E per quanto tempo Mosca sarà l’ospite indesiderato di tutte le Cancellerie europee, che non dimenticheranno facilmente l’imperialismo guerrafondaio di Putin, da cui avranno tutto da temere nel prossimo futuro? Eppure, appena pochi decenni fa, nel 1988, Michail Sergeevič Gorbačëv ebbe a dichiarare dalla tribuna dell’Onu che “l’uso e la minaccia della forza non possono costituire gli strumenti della politica estera (…) e la libertà di scelta è un principio universale, senza eccezione di sorta”. Che fine hanno fatto gli accordi con Mosca sul “partenariato strategico” del 2003, con l’individuazione dei quattro spazi comune di interesse, ovvero: sicurezza interna ed esterna, formazione e ricerca? Addirittura, all’epoca, si pensava a creare un’unione politico-militare “euroasiatica”, per contrastare l’avventurismo talassocratico anglosassone a seguito dell’invasione dell’Iraq, avvenuta in quello stesso anno.

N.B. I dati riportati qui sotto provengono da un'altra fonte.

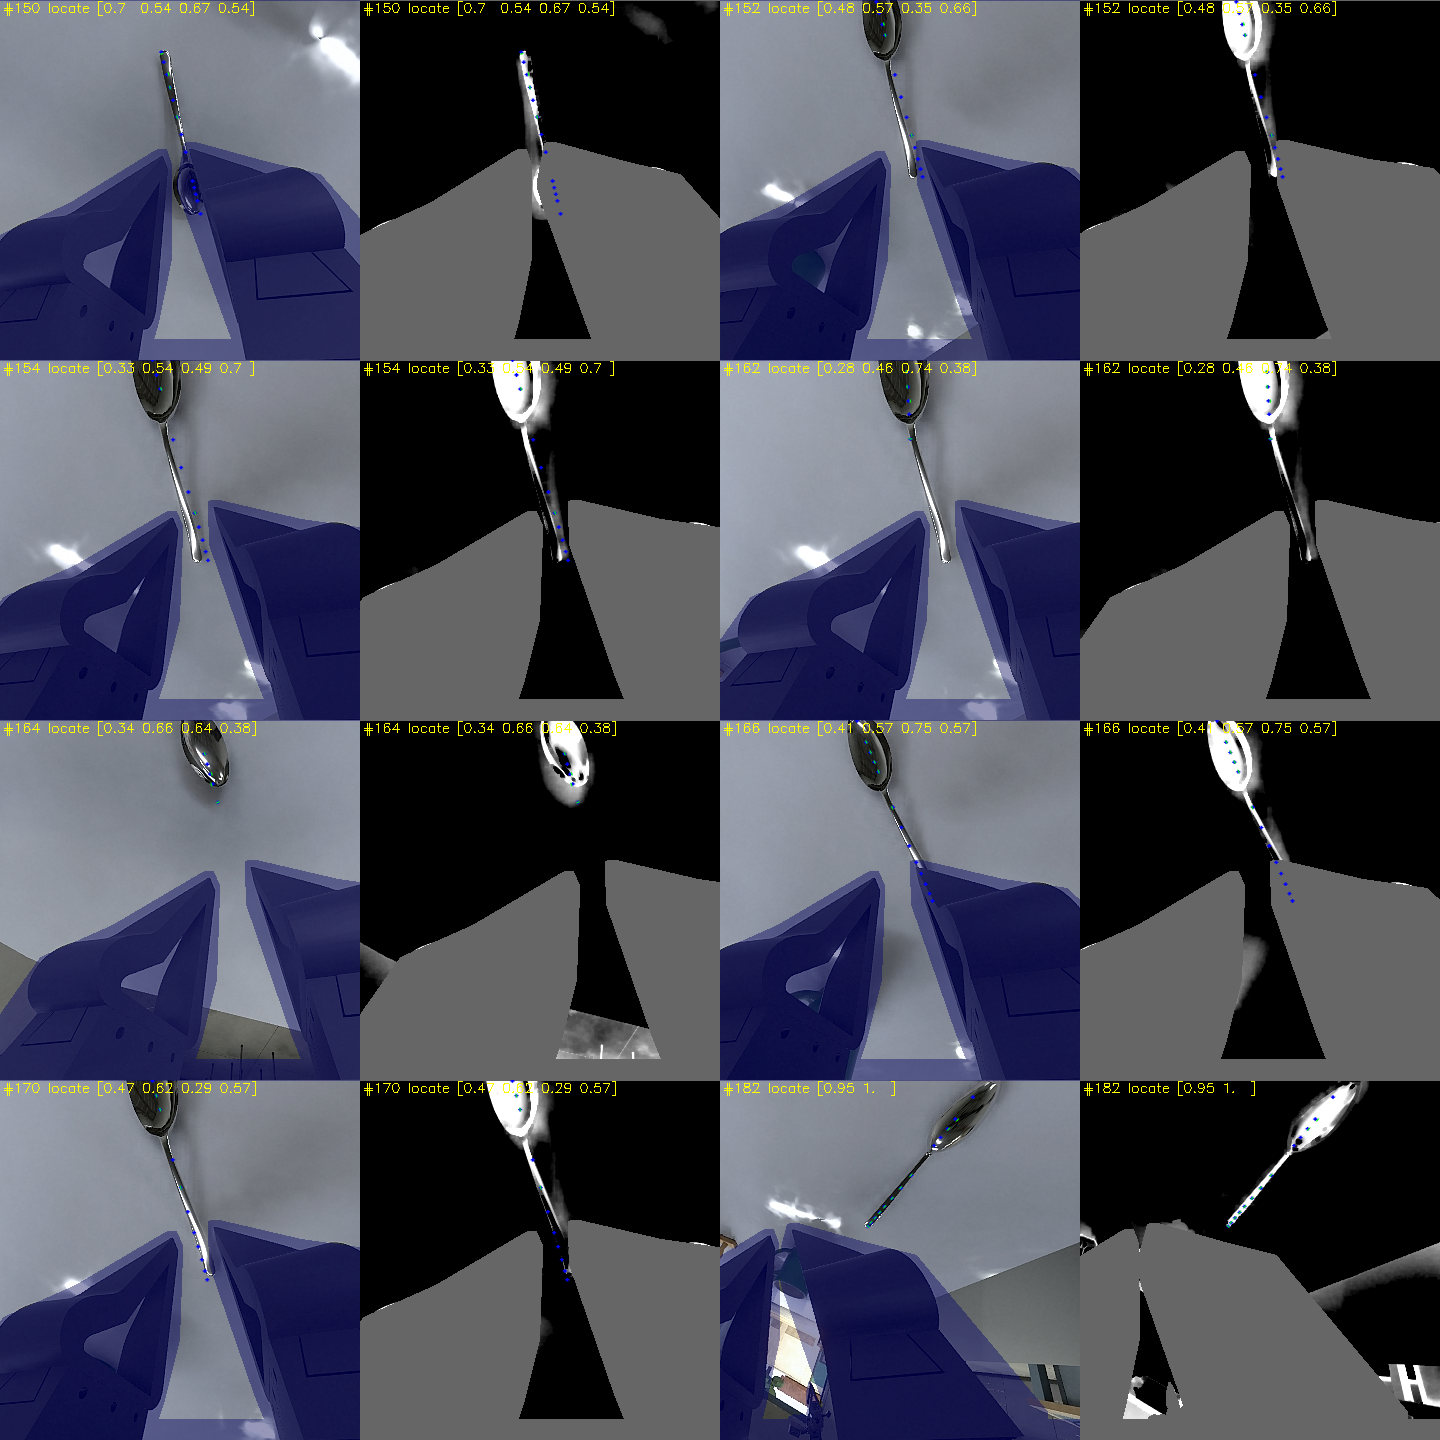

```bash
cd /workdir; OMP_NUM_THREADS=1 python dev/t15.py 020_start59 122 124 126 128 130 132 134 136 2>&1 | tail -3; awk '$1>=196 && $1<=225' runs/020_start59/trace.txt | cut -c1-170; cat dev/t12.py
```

Come mai dal 2014, con l’annessione della Crimea e la rivolta in Donbass la Russia putiniana ha costituito una “minaccia diretta e durevole” per la sicurezza europea? Questa Nuova Europa che si restringe dall’Atlantico alla Vistola (Parigi-Berlino-Varsavia), anziché estendersi fino agli Urali, è colpa di chi? Dell’Asse Parigi-Berlino che non ha voluto o saputo per tempo formalizzare con la Russia un vero e proprio Trattato di non aggressione? Anche se sull’Occidente grava, in questo caso, la macchia indelebile di aver perso un’ottima occasione per assicurare la sicurezza della Russia, al tempo degli Accordi di Minsk del 2014 e di quelli precedenti di Budapest del 1994 per la de-nuclearizzazione dell’Ucraina. Ma, la responsabilità di fondo non sta, forse, nel sogno un po’ folle di un autocrate di volersi riprendere quanto perduto con la scomparsa dell’Urss, opponendo l’Anima slava alla grande famiglia occidentale? Sì, ma a che prezzo, signor Putin?